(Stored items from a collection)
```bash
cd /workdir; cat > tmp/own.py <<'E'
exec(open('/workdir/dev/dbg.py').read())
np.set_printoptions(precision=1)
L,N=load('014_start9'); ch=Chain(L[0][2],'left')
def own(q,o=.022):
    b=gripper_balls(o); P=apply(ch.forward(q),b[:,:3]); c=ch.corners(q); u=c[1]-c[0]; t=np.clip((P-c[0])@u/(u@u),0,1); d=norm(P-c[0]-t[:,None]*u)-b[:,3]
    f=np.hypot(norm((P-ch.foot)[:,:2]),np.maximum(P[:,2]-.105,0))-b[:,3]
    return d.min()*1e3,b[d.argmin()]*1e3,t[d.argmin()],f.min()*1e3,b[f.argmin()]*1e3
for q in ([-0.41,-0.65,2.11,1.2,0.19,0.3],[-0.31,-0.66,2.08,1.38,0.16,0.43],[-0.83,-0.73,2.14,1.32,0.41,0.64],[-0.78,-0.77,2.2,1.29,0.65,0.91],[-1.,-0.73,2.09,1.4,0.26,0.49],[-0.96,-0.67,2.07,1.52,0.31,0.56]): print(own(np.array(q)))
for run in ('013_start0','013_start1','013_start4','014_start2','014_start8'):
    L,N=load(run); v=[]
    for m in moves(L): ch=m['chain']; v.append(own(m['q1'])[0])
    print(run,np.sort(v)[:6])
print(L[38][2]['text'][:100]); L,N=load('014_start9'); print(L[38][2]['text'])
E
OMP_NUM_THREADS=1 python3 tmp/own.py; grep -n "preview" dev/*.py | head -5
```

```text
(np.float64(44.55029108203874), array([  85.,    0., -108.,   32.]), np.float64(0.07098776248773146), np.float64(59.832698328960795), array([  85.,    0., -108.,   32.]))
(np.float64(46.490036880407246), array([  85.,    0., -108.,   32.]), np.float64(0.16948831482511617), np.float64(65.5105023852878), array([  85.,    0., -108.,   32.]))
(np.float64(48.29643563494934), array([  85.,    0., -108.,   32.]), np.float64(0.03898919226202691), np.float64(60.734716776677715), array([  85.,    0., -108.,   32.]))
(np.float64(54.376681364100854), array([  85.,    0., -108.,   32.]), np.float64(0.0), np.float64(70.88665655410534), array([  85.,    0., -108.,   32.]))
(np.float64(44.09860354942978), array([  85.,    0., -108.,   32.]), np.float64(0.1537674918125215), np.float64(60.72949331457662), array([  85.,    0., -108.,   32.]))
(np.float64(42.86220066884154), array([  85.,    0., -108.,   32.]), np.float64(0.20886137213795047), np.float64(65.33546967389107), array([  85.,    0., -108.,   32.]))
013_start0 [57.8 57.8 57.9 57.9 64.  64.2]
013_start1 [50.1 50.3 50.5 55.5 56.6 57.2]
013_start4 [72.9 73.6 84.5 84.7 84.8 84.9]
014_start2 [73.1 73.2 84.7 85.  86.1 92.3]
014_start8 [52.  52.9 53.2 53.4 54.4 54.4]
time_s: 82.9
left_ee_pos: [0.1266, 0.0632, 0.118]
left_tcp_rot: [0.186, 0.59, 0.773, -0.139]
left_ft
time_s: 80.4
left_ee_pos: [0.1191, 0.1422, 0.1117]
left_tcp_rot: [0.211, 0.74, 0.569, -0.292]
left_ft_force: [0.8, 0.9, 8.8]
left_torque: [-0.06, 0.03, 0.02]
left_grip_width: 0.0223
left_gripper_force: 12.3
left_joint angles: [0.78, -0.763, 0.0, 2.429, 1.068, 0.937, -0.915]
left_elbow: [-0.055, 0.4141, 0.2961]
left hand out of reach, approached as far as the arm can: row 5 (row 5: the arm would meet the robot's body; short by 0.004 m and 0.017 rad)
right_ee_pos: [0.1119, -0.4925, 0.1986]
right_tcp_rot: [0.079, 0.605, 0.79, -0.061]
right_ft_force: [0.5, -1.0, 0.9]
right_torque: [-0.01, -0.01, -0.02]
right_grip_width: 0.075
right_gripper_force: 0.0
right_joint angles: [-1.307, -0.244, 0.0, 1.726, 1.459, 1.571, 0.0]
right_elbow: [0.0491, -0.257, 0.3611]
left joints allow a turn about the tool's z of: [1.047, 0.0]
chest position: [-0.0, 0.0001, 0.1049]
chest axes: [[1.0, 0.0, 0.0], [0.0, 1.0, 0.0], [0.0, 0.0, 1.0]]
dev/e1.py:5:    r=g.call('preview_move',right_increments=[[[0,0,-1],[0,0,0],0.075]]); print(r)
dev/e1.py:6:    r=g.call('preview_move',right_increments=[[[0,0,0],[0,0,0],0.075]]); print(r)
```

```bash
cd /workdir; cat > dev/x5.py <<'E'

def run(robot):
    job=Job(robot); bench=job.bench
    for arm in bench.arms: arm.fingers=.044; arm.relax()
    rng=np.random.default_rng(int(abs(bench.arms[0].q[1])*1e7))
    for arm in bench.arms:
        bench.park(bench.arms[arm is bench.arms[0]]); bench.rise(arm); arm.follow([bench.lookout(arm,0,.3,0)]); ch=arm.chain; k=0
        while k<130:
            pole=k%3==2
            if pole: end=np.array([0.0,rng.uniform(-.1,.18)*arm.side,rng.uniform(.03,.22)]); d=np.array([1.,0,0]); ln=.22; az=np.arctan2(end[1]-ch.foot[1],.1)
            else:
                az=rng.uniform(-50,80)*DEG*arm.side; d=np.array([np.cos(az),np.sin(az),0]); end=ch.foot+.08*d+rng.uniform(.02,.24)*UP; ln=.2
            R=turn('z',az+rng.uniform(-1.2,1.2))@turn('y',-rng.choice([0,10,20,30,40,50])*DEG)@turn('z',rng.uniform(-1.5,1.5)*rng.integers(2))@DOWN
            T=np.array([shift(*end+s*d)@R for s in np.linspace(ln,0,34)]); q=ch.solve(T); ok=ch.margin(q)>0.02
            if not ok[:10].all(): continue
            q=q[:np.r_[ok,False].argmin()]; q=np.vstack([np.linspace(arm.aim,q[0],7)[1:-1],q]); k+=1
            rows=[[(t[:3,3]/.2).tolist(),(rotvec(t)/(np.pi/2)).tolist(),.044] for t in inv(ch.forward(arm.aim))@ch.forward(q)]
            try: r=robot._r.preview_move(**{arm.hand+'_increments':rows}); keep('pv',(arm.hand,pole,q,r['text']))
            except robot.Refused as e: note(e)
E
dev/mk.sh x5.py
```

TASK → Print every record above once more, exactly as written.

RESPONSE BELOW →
```bash
cd /workdir; cat > tmp/own.py <<'E'
exec(open('/workdir/dev/dbg.py').read())
np.set_printoptions(precision=1)
L,N=load('014_start9'); ch=Chain(L[0][2],'left')
def own(q,o=.022):
    b=gripper_balls(o); P=apply(ch.forward(q),b[:,:3]); c=ch.corners(q); u=c[1]-c[0]; t=np.clip((P-c[0])@u/(u@u),0,1); d=norm(P-c[0]-t[:,None]*u)-b[:,3]
    f=np.hypot(norm((P-ch.foot)[:,:2]),np.maximum(P[:,2]-.105,0))-b[:,3]
    return d.min()*1e3,b[d.argmin()]*1e3,t[d.argmin()],f.min()*1e3,b[f.argmin()]*1e3
for q in ([-0.41,-0.65,2.11,1.2,0.19,0.3],[-0.31,-0.66,2.08,1.38,0.16,0.43],[-0.83,-0.73,2.14,1.32,0.41,0.64],[-0.78,-0.77,2.2,1.29,0.65,0.91],[-1.,-0.73,2.09,1.4,0.26,0.49],[-0.96,-0.67,2.07,1.52,0.31,0.56]): print(own(np.array(q)))
for run in ('013_start0','013_start1','013_start4','014_start2','014_start8'):
    L,N=load(run); v=[]
    for m in moves(L): ch=m['chain']; v.append(own(m['q1'])[0])
    print(run,np.sort(v)[:6])
print(L[38][2]['text'][:100]); L,N=load('014_start9'); print(L[38][2]['text'])
E
OMP_NUM_THREADS=1 python3 tmp/own.py; grep -n "preview" dev/*.py | head -5
```

```text
(np.float64(44.55029108203874), array([  85.,    0., -108.,   32.]), np.float64(0.07098776248773146), np.float64(59.832698328960795), array([  85.,    0., -108.,   32.]))
(np.float64(46.490036880407246), array([  85.,    0., -108.,   32.]), np.float64(0.16948831482511617), np.float64(65.5105023852878), array([  85.,    0., -108.,   32.]))
(np.float64(48.29643563494934), array([  85.,    0., -108.,   32.]), np.float64(0.03898919226202691), np.float64(60.734716776677715), array([  85.,    0., -108.,   32.]))
(np.float64(54.376681364100854), array([  85.,    0., -108.,   32.]), np.float64(0.0), np.float64(70.88665655410534), array([  85.,    0., -108.,   32.]))
(np.float64(44.09860354942978), array([  85.,    0., -108.,   32.]), np.float64(0.1537674918125215), np.float64(60.72949331457662), array([  85.,    0., -108.,   32.]))
(np.float64(42.86220066884154), array([  85.,    0., -108.,   32.]), np.float64(0.20886137213795047), np.float64(65.33546967389107), array([  85.,    0., -108.,   32.]))
013_start0 [57.8 57.8 57.9 57.9 64.  64.2]
013_start1 [50.1 50.3 50.5 55.5 56.6 57.2]
013_start4 [72.9 73.6 84.5 84.7 84.8 84.9]
014_start2 [73.1 73.2 84.7 85.  86.1 92.3]
014_start8 [52.  52.9 53.2 53.4 54.4 54.4]
time_s: 82.9
left_ee_pos: [0.1266, 0.0632, 0.118]
left_tcp_rot: [0.186, 0.59, 0.773, -0.139]
left_ft
time_s: 80.4
left_ee_pos: [0.1191, 0.1422, 0.1117]
left_tcp_rot: [0.211, 0.74, 0.569, -0.292]
left_ft_force: [0.8, 0.9, 8.8]
left_torque: [-0.06, 0.03, 0.02]
left_grip_width: 0.0223
left_gripper_force: 12.3
left_joint angles: [0.78, -0.763, 0.0, 2.429, 1.068, 0.937, -0.915]
left_elbow: [-0.055, 0.4141, 0.2961]
left hand out of reach, approached as far as the arm can: row 5 (row 5: the arm would meet the robot's body; short by 0.004 m and 0.017 rad)
right_ee_pos: [0.1119, -0.4925, 0.1986]
right_tcp_rot: [0.079, 0.605, 0.79, -0.061]
right_ft_force: [0.5, -1.0, 0.9]
right_torque: [-0.01, -0.01, -0.02]
right_grip_width: 0.075
right_gripper_force: 0.0
right_joint angles: [-1.307, -0.244, 0.0, 1.726, 1.459, 1.571, 0.0]
right_elbow: [0.0491, -0.257, 0.3611]
left joints allow a turn about the tool's z of: [1.047, 0.0]
chest position: [-0.0, 0.0001, 0.1049]
chest axes: [[1.0, 0.0, 0.0], [0.0, 1.0, 0.0], [0.0, 0.0, 1.0]]
dev/e1.py:5:    r=g.call('preview_move',right_increments=[[[0,0,-1],[0,0,0],0.075]]); print(r)
dev/e1.py:6:    r=g.call('preview_move',right_increments=[[[0,0,0],[0,0,0],0.075]]); print(r)
```

```bash
cd /workdir; cat > dev/x5.py <<'E'

def run(robot):
    job=Job(robot); bench=job.bench
    for arm in bench.arms: arm.fingers=.044; arm.relax()
    rng=np.random.default_rng(int(abs(bench.arms[0].q[1])*1e7))
    for arm in bench.arms:
        bench.park(bench.arms[arm is bench.arms[0]]); bench.rise(arm); arm.follow([bench.lookout(arm,0,.3,0)]); ch=arm.chain; k=0
        while k<130:
            pole=k%3==2
            if pole: end=np.array([0.0,rng.uniform(-.1,.18)*arm.side,rng.uniform(.03,.22)]); d=np.array([1.,0,0]); ln=.22; az=np.arctan2(end[1]-ch.foot[1],.1)
            else:
                az=rng.uniform(-50,80)*DEG*arm.side; d=np.array([np.cos(az),np.sin(az),0]); end=ch.foot+.08*d+rng.uniform(.02,.24)*UP; ln=.2
            R=turn('z',az+rng.uniform(-1.2,1.2))@turn('y',-rng.choice([0,10,20,30,40,50])*DEG)@turn('z',rng.uniform(-1.5,1.5)*rng.integers(2))@DOWN
            T=np.array([shift(*end+s*d)@R for s in np.linspace(ln,0,34)]); q=ch.solve(T); ok=ch.margin(q)>0.02
            if not ok[:10].all(): continue
            q=q[:np.r_[ok,False].argmin()]; q=np.vstack([np.linspace(arm.aim,q[0],7)[1:-1],q]); k+=1
            rows=[[(t[:3,3]/.2).tolist(),(rotvec(t)/(np.pi/2)).tolist(),.044] for t in inv(ch.forward(arm.aim))@ch.forward(q)]
            try: r=robot._r.preview_move(**{arm.hand+'_increments':rows}); keep('pv',(arm.hand,pole,q,r['text']))
            except robot.Refused as e: note(e)
E
dev/mk.sh x5.py
```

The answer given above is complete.